Comment les ententes de collaboration garantissent-elles le respect des droits des peuples autochtones et le respect de l’obligation de les consulter au titre de la LEI?
Le respect des droits des peuples autochtones et leur consultation significative demeurent au cœur des évaluations d’impact fédérales. Les ententes de collaboration avec les provinces sont des ententes administratives et intergouvernementales qui favorisent la collaboration et l’efficacité lors des évaluations d’impact tout en veillant à ce que le gouvernement fédéral continue de s’acquitter de ses responsabilités.
Le Canada maintient son engagement à l’égard de la Déclaration des Nations Unies sur les droits des peuples autochtones et demeure déterminé à respecter son obligation de consulter les peuples autochtones dans le contexte de chaque évaluation d’impact.
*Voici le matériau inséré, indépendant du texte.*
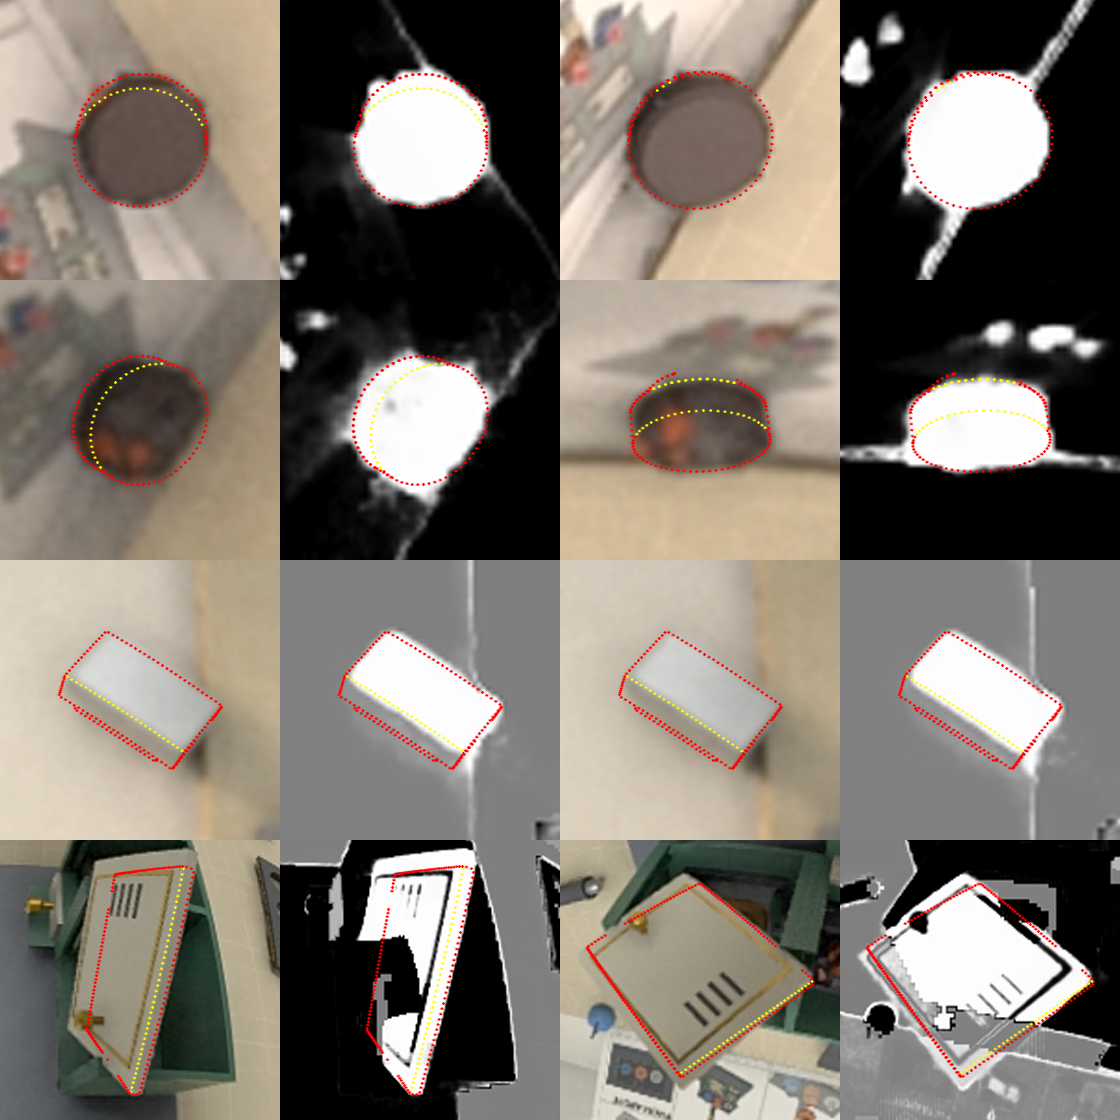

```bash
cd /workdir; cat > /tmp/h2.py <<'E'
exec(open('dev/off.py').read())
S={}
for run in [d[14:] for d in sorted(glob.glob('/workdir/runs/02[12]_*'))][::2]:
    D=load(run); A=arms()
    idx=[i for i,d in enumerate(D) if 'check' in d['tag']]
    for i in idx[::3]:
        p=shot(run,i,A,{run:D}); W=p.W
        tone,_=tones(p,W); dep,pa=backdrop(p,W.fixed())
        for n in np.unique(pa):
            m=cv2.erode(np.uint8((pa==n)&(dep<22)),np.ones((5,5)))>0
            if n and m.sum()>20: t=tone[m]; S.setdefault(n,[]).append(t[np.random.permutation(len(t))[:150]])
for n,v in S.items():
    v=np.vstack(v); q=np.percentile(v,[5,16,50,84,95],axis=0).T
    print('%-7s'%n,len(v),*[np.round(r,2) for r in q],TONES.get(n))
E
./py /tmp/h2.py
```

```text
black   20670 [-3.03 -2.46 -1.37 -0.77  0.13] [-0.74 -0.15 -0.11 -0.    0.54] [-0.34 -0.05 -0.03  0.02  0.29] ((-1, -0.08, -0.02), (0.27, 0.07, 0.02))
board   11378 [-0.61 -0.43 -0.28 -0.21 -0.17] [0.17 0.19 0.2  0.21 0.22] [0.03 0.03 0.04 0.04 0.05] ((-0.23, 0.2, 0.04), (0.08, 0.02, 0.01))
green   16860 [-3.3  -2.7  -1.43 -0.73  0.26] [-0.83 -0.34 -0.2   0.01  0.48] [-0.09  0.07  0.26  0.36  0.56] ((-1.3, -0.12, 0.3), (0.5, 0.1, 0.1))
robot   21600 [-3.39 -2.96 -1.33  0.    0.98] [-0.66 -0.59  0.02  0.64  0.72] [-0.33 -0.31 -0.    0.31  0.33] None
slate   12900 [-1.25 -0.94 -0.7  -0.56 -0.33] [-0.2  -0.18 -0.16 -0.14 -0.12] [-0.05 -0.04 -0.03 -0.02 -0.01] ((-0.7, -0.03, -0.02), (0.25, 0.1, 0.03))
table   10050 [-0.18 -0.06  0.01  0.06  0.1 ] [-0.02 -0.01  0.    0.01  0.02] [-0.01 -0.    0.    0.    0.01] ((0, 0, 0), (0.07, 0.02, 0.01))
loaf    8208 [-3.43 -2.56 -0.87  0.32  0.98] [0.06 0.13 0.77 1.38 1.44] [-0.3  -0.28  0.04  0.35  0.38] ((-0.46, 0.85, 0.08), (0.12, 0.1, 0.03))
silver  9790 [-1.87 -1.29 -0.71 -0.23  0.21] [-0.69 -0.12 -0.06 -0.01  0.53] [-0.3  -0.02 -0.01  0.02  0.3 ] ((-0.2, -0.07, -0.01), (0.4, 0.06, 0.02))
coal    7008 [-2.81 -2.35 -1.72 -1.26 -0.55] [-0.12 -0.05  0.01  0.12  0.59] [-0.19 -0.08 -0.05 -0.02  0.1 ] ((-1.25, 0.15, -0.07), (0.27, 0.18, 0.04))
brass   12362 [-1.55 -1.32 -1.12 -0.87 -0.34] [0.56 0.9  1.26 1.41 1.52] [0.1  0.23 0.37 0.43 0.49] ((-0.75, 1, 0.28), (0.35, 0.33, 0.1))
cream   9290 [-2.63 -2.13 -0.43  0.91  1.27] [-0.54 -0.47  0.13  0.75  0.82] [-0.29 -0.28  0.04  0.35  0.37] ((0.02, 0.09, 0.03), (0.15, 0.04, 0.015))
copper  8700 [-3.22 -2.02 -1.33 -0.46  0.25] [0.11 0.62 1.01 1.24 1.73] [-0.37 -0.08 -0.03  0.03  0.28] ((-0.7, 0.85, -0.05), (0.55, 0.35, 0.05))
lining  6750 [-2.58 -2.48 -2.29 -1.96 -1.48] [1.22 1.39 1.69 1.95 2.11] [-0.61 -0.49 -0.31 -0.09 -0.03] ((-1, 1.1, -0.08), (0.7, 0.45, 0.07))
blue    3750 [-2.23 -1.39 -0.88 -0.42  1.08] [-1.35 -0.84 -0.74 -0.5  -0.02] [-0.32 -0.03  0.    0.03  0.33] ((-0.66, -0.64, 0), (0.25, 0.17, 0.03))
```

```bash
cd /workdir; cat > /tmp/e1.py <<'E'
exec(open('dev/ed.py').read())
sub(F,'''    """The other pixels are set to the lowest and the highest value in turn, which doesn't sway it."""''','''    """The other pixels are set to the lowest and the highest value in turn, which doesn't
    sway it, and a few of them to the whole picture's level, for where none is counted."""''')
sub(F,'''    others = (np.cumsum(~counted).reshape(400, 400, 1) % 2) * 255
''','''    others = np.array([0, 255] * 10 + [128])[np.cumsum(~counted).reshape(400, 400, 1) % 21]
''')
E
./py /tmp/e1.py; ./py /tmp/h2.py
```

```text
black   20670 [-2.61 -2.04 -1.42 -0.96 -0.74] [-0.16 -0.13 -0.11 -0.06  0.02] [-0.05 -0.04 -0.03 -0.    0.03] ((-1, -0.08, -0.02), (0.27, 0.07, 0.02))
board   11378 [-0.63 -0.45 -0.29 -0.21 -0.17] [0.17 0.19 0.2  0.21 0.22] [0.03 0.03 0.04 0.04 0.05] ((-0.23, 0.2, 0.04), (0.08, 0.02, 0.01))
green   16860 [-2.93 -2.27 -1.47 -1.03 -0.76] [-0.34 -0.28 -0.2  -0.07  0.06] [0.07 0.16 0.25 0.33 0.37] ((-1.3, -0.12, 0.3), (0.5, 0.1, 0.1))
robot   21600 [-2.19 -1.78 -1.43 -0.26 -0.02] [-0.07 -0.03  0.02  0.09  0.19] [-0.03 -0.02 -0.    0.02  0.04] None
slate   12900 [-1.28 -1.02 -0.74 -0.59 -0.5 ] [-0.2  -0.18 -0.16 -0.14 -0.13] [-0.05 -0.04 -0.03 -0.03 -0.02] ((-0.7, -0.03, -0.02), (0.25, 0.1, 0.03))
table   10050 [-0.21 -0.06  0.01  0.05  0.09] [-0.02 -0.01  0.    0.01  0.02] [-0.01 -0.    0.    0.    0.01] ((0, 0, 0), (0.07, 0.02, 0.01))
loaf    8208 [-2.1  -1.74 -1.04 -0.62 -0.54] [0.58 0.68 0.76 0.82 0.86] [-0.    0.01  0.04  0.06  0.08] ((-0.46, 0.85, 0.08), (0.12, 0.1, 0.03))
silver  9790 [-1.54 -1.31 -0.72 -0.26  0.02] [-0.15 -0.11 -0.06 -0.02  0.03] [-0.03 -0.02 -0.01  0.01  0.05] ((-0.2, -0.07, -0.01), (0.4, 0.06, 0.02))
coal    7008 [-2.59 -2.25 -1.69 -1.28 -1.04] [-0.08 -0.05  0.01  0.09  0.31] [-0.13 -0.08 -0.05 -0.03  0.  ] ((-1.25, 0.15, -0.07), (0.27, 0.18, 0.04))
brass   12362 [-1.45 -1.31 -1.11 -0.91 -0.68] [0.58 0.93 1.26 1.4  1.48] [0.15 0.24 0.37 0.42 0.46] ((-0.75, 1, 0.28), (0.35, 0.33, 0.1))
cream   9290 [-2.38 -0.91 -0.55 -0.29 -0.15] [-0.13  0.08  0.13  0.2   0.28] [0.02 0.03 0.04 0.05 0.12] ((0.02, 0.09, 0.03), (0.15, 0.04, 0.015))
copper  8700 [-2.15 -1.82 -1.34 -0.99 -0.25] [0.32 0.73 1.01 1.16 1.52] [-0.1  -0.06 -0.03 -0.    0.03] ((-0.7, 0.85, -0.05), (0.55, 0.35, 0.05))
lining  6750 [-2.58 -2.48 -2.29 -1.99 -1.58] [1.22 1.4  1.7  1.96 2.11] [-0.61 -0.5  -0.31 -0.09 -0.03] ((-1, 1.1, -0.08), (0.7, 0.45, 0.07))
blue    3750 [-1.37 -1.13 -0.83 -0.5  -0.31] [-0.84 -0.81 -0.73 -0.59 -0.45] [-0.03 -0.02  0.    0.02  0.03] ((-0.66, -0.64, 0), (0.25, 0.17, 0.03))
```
Les ententes de collaboration ne modifient pas et ne remplacent pas les droits, les processus ni les obligations énoncés à l’article 35 de la Loi constitutionnelle de 1982, et le Canada demeure résolu à s’acquitter de son obligation de consulter les peuples autochtones lors des évaluations de projets, des évaluations régionales et des évaluations stratégiques.
L’Agence d’évaluation d’impact du Canada conclut également des ententes avec les groupes autochtones pour l’évaluation d’impact de projets au titre de la LEI. Ces ententes accroissent la certitude en établissant des processus et des attentes clairs et mutuellement convenus au début du processus d’évaluation. L’entente ne limite pas la capacité des groupes autochtones et du Canada de conclure de telles ententes en ce qui a trait aux évaluations, ni la capacité d’intégrer des évaluations menées par les Autochtones aux évaluations d’impact de projets.
En quoi les ententes de collaboration diffèrent-elles d’une province à l’autre?
C’est pour tenir compte des divergences entre les ententes administratives, les processus d’évaluation et les cadres législatifs et réglementaires provinciaux que les ententes de collaboration diffèrent d’une province à l’autre. Chaque entente est élaborée en collaboration avec la province et éclairée par des discussions bilatérales approfondies, ainsi que par les commentaires reçus pendant les périodes de consultation publique, en vue toujours de l’atteinte de l’objectif commun « un projet, une évaluation » d’une manière qui respecte les compétences fédérales et provinciales.
Bien que la structure des ententes soit généralement uniforme, chaque entente inclut des détails propres à l’instance en question concernant la façon dont le Canada et la province travailleront ensemble lors des évaluations d’impact. Ces détails peuvent porter sur des questions comme la mobilisation préliminaire, l’échange d’information, la coordination des activités d’évaluation, l’harmonisation des échéanciers et la collaboration en matière de délivrance de permis et de prise de décisions, conformément aux pouvoirs de chaque instance.
Les différences entre les ententes de collaboration ne donnent pas lieu à des engagements qui diffèrent de ce qui est requis ou permis au titre de la LEI.